Mundanities collide with inanities

It is well known that Yoruba have a way with words and axioms. If proverbs were the palm oil with which Igbo eat roasted yam;  words would be akin to efo-riro with which Yoruba demolish pounded yam. Eforiro being that special vegetable soup that is dense as a thicket for the sheer assortment of rare condiments it is garnished with.

But before your throat begins to suffer from salivation, Hardball is not about to introduce you to a new eateries to surpass all eateries, no. The issue at hand is about inanities in some levels of governance which have reached such a crescendo that they are now at cross purpose with mundanities.

And it brings to mind Yoruba description of such actions and their purveyors. Some of such words deployed to describe such acts of foolishness include: kati-kati, rede-rede, woro-woro, kobo-kobo, boto-boto, and so on. And the purveyors of such actions are described as oni woro-woro, or oni kati-kati, for instance.

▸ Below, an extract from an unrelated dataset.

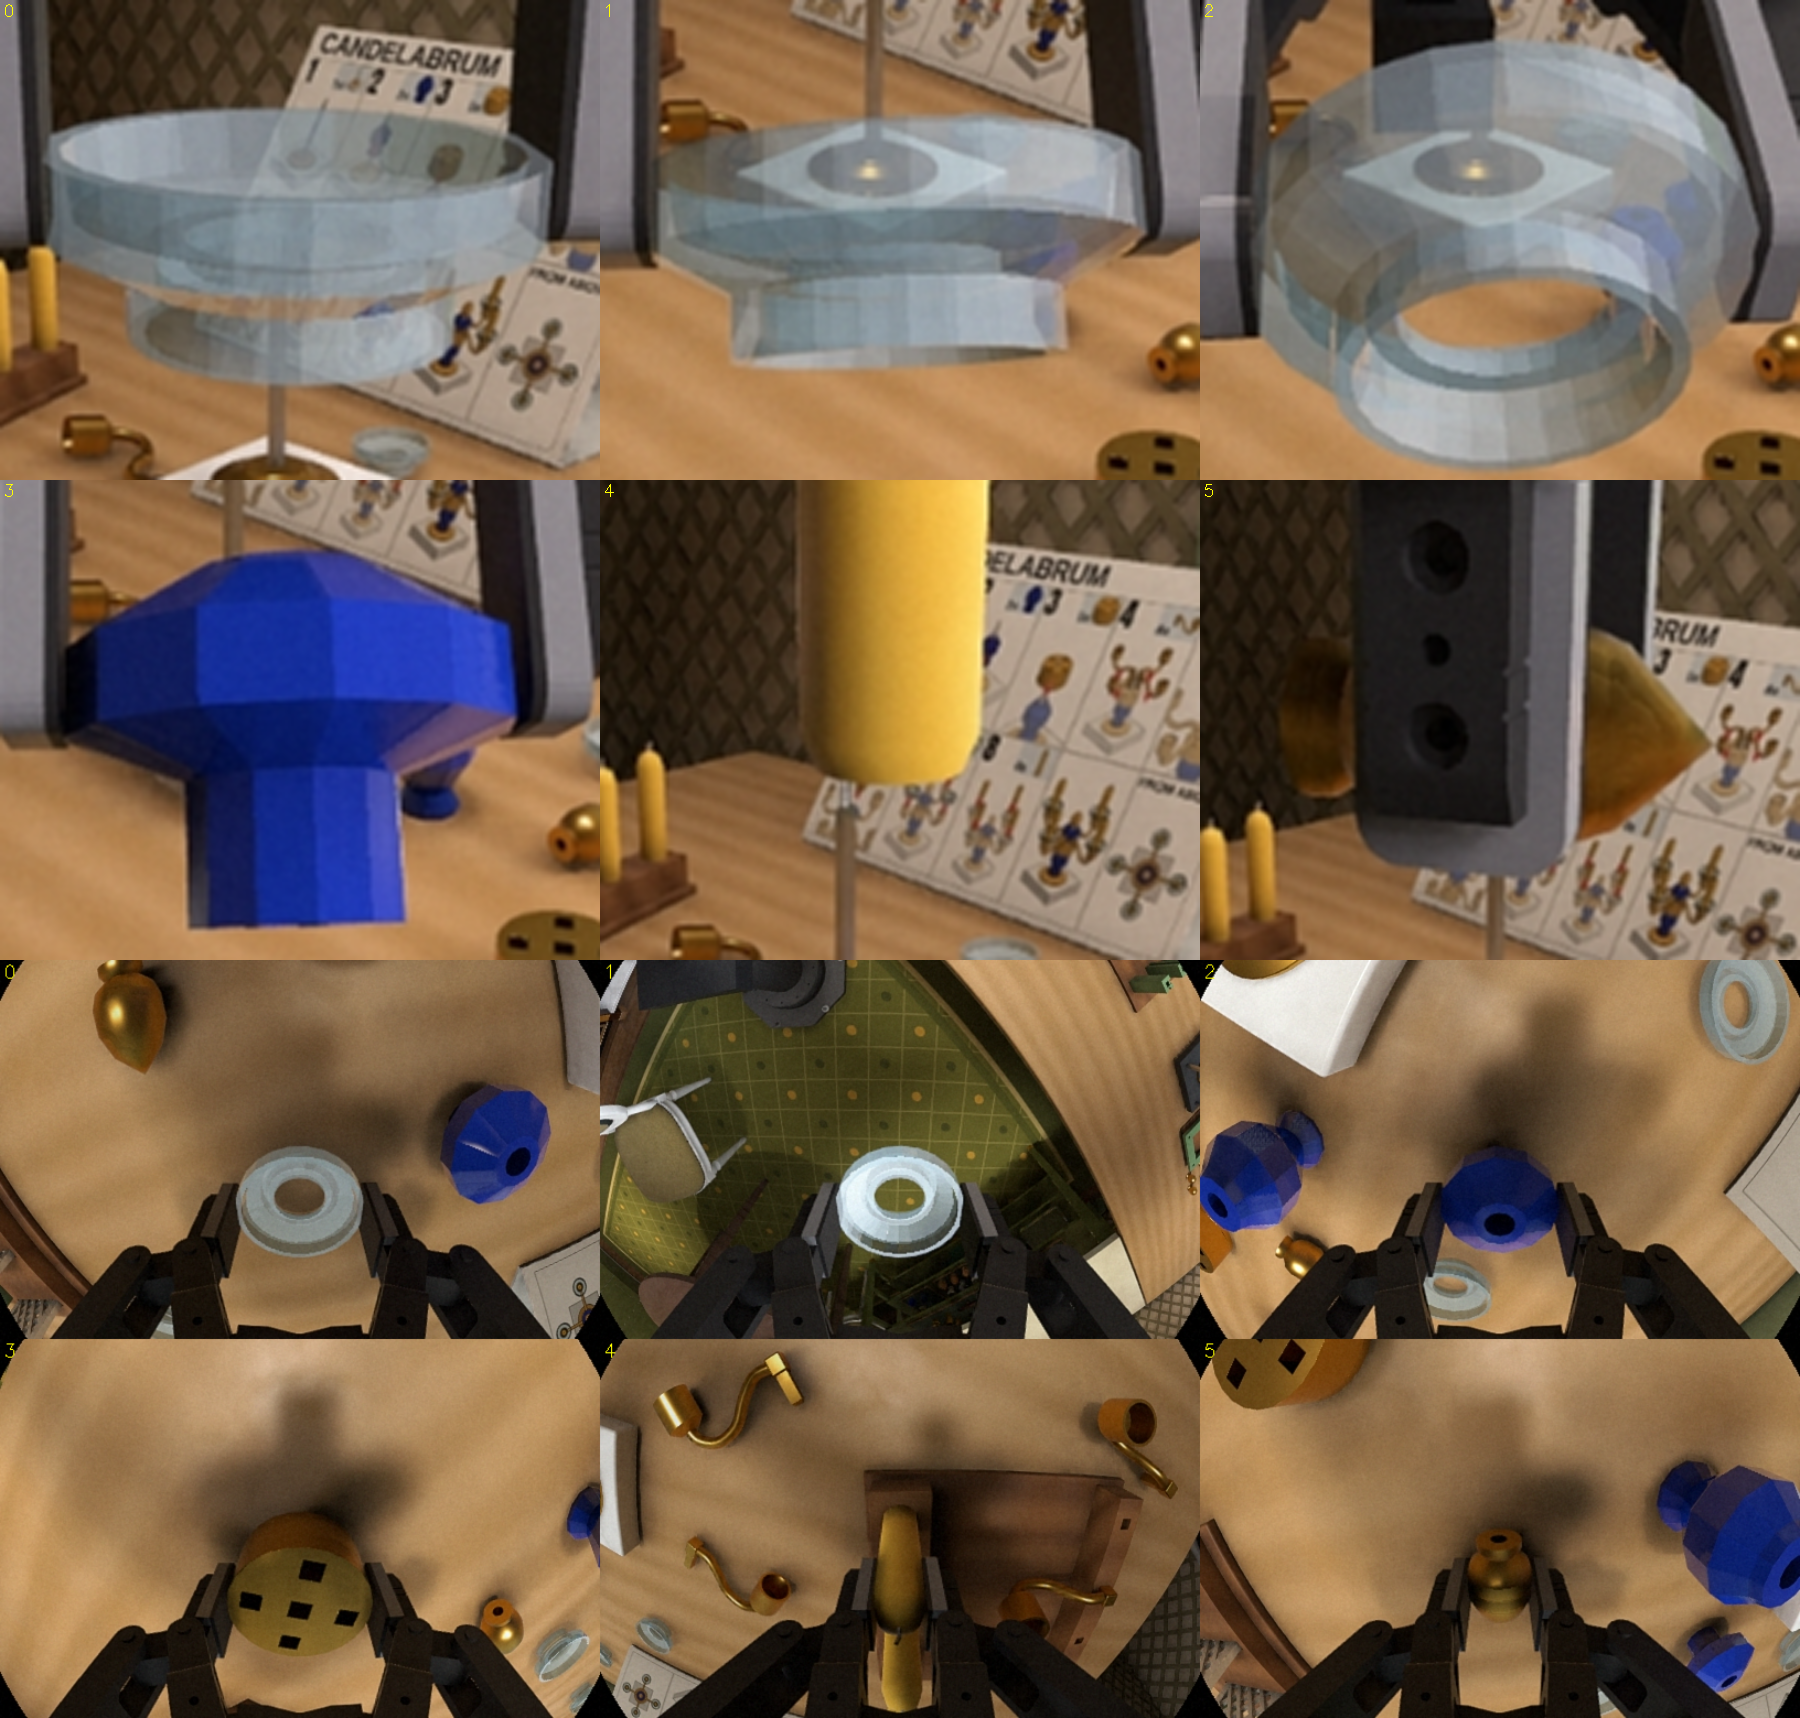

Now that we have found our locus, so to speak, Hardball is worried about the recent announcement coming out from Ekiti State, Governor Ayo Fayose country. It is the Governor himself, notorious for his stomach infrastructure folly, who has struck again; impinging on our collective psyche.

This time he has devised a grand plan to dress up about 10,000 young children this Christmas. Close your eyes for a moment and imagine trailers- load of cheap, mass produced China ersatz cotton dresses or ankara and cheap crayon apparels. The rejects and giveaways from flea markets of the West would soon be shipped in (if they are not in already).

Now you may be wondering: haven’t we lived with discarded, refugee apparels on these shores over the ages; what’s the fuzz now? But when such dirty and despicable preoccupation becomes state government’s multi-billion project, then there is cause for worry.

Worse still, when these cheap giveaways sourced from the garbage sites of well-off countries are passed off as costing government huge sums in foreign exchange, then there is trouble. When the governor goes on air to announce this tokenistic folly as some kind of official charity, then we can firmly say inanity has collided with mundanity.

And this is exactly what has happened. The ruling party has described critics of this brain wave as “anti-people, myopic and unfriendly.” The governor’s party describes it “as a mark of showing Ekiti children love to partake in the sharing of the state’s wealth.”

The PDP states further that it’s the governor’s gesture of love which is unprecedented in the history of the state. This is one of the ways to prove that he is the man of the people…”

As PDP celebrates this emptiness of an infantile kind, it would be considered official homicide each old pensioner who dies of hunger or frustration in Ekiti State as a result of non-payment of entitlements.